The con in the cat column? They have no reservations about turning your furniture into shredded pleather. No matter how expensive your living room set, these furry troublemakers will treat it with the respect accorded to a college futon. Do cats do this out of some kind of spite? Are they conspiring with Raymour & Flanigan to get you to keep updating home decor?

Neither. According to cat behaviorists, cats gravitate toward scratching furniture mostly because that love seat is in a really conspicuous area [PDF]. As a result, cats want to send a message to any other animal that may happen by: namely, that this plush seating belongs to the cat who marked it.

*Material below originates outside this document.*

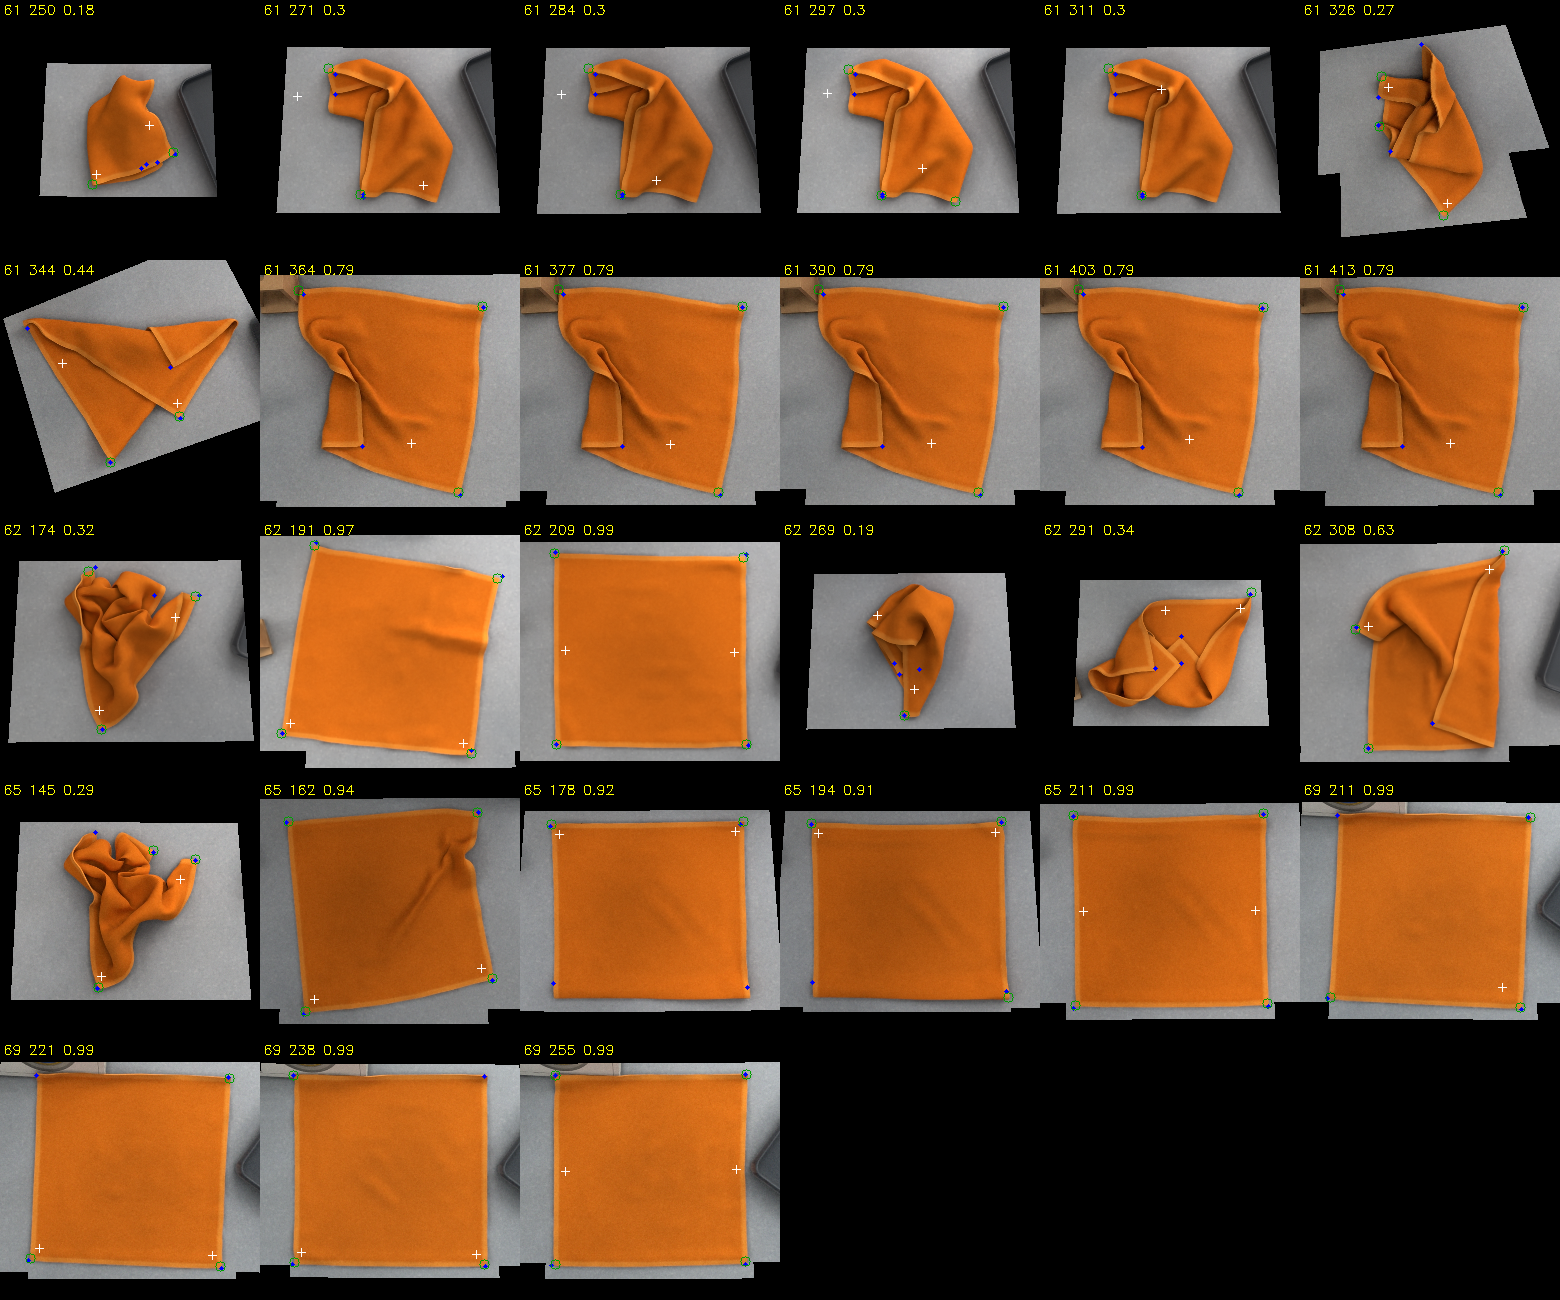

Scratching provides both visual evidence (claw marks) as well as a scent marker. Cat paws have scent glands that can leave smells that are detectable to other cats and animals.

But it’s not just territorial: Cats also scratch to remove sloughed-off nail tips, allowing fresh nail growth to occur. And they can work out their knotted back muscles—cramped from sleeping 16 hours a day, no doubt—by kneading the soft foam of a sectional.

If you want to dissuade your cat from such behavior, purchasing a scratching post is a good start. Make sure it’s non-carpeted—their nails can get caught on the fibers—and tall enough to allow for a good stretch. Most importantly, put it near furniture so cats can mark their hangout in high-traffic areas. A good post might be a little more expensive, but will likely result in fewer trips to Ethan Allen.